Ambiance d’affrontement à l’hémicycle
Assemblée nationale
Le président de l’Assemblée nationale (Pan) tente vainement de cacher ce qui était devenu un secret de polichinelle…
L’ordre du jour énoncé par Cavaye Yéguié Djibril vendredi 04 avril 2008 à l’Assemblée nationale à Yaoundé n’a pas été respecté. Alors qu’il était prévu exclusivement des questions orales aux membres du gouvernement, un député du Sdf interrompt le président de l’Assemblée nationale (Pan). Motif : il s’insurge parce que Jean Michel Nintcheu, député Sdf, a été interpellé et menotté par la police à Douala. Le passeport du parlementaire lui a aussi été retiré par les éléments de la police. Ce député exprime son indignation parce que ces faits n’ont jamais été évoqués à l’Assemblée nationale. Réplique du Pan : “ De pareilles interventions doivent être signalées au président de l’Assemblée nationale. Je suis en contact avec le président de votre groupe [parlementaire, Ndlr]. Nous savons ce qui s’est passé ”. Le Pan évoque des échanges qu’il aurait eus avec le président du groupe parlementaire Sdf, Banadzen. “ Ne rejetez pas le tort sur moi. Vous m’avez promis une correspondance. Je vous attends depuis deux semaines. Monsieur Mbah Ndam est introuvable depuis deux semaines ”, se défend le Pan.
Mbah Ndam monte au pupitre en brandissant une motion d’ordre. “ C’est quoi une motion d’ordre ? ”, interroge le Pan. Réponse de Mbah Ndam, vice-président de l’Assemblée : “ Article 42 du règlement. Monsieur le président, je ne me lève pas pour rien ”. Mbah Ndam affirme qu’il n’y aura pas des questions des parlementaires au gouvernement. Parce que l’ordre du jour énoncé n’a pas mentionné l’introduction du projet de loi portant modification de la Constitution. Il brandit une chemise cartonnée jaune indiquant qu’elle contient une copie de ce texte. “ M. Mbah Ndam, on n’a pas encore déposé ce projet de loi ! ” crie Cavaye Yéguié pour contredire son vice-président.
Malgré les multiples interpellations du Pan à son égard Mbah Ndam ne libère pas le pupitre ; il est d’ailleurs rejoint par tous ses collègues du parti. Cavaye Yéguié introduit malgré tout Marie Rose Nguini Effa pour qu’elle vienne poser ses questions. Les députés Sdf monopolisent le pupitre, et partant, le micro. Nguini Effa se lève ; elle ne sait où aller. “ Madame allez vous asseoir si vous vous respectez ”, lui suggère un député du Sdf. Nguini Effa est invitée à aller poser sa question au micro du Pan. Celui détenu par les députés du Sdf est coupé. Ils tapent sur la table pour exiger le rétablissement du son. “ Nous allons parler simultanément ”, menace un parlementaire du Sdf.
Déficit de sensibilité
D’une voix presque inaudible, Nguini Effa déroule ses questions ; Ce d’autant que les députés du Sdf parlent à tue-tête comme dans une assemblée païenne. Cavaye Yéguié reste muet. Samson Ename Ename, le secrétaire général de la Chambre, assis à côté du Pan, se plonge de temps en temps dans ses “ bords ”. Certains députés Rdpc quittent la salle. Les membres du gouvernement présents à l’hémicycle assistent, impuissants, au spectacle.

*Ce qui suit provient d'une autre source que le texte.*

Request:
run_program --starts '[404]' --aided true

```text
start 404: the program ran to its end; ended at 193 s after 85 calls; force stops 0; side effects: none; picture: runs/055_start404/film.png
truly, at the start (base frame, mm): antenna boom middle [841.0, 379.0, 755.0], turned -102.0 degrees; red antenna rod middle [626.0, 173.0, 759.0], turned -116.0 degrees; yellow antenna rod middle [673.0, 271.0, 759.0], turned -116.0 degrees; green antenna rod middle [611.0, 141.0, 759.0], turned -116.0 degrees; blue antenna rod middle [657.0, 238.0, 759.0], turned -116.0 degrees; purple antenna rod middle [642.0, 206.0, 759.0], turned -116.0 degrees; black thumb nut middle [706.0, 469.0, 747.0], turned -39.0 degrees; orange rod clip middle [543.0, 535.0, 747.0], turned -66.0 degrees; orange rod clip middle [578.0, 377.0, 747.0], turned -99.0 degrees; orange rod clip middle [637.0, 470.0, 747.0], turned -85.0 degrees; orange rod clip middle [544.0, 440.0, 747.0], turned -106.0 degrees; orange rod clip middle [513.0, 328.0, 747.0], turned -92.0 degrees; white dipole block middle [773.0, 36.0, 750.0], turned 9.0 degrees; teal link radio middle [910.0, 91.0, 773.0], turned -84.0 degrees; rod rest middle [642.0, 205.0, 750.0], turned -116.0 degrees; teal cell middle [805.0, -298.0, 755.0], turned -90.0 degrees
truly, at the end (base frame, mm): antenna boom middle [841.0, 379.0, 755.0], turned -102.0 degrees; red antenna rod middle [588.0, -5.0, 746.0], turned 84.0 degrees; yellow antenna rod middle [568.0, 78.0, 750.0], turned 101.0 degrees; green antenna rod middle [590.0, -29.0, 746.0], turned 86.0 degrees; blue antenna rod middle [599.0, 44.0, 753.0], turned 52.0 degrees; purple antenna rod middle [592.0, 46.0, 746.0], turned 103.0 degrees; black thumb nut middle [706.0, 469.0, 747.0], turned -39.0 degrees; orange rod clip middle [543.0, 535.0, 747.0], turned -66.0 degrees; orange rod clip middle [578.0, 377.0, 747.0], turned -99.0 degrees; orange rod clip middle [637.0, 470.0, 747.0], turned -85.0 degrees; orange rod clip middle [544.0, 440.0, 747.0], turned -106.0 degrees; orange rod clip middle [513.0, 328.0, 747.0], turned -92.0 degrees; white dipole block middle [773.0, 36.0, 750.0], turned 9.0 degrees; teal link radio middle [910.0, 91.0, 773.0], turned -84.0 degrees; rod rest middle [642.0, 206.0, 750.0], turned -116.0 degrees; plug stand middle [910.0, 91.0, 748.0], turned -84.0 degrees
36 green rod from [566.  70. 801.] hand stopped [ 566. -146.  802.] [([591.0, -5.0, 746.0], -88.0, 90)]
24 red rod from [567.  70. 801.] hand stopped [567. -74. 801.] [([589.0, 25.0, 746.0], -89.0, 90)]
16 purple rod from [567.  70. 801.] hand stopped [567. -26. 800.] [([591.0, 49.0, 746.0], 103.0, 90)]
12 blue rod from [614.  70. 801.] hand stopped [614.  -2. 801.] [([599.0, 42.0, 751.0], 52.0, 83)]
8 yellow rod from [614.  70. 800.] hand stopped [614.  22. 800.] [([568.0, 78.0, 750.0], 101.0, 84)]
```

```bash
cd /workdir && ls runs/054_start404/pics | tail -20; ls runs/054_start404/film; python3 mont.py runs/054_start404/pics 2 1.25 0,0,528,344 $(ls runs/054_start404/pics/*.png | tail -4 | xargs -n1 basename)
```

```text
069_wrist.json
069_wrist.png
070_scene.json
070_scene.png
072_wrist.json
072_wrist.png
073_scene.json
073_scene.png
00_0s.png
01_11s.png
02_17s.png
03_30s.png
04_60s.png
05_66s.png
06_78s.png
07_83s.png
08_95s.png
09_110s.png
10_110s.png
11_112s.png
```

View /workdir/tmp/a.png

Le Pan introduit Patricia Tomaino Ndam Njoya, député de l’Udc, en rappelant à Mbah Ndam que l’ordre du jour se règle à la conférence des présidents. “ Çà se règle ici ”, rétorque Mbah Ndam. Lorsqu’elle prend la parole, Tomaino s’indigne de l’attitude de ses collègues parlementaires qui affichent un déficit de sensibilité. Pour elle, il est inconcevable que cette plénière se tienne sans que les députés n’observent une minute de silence en mémoire du député Rdpc du Djerem Abdoul Kadri Bello, décédé jeudi dernier. “ Nous avons perdu un collègue ! Je demande une minute de silence ! Çà pouvait être vous, çà pouvait être moi. Est-ce que nous pouvons observer une minute de silence ? ”, crie-t-elle. Cette attitude lui attire les foudres de certains députés Rdpc qui lui rappellent que ce ne sont pas ses prérogatives, puisqu’elle n’est pas Pan. Cavaye Yéguié lui fait le même rappel. Un parlementaire enfonce le clou : “ La Loi fondamentale ne dit rien sur la vie des députés encore moins sur leur mort ”.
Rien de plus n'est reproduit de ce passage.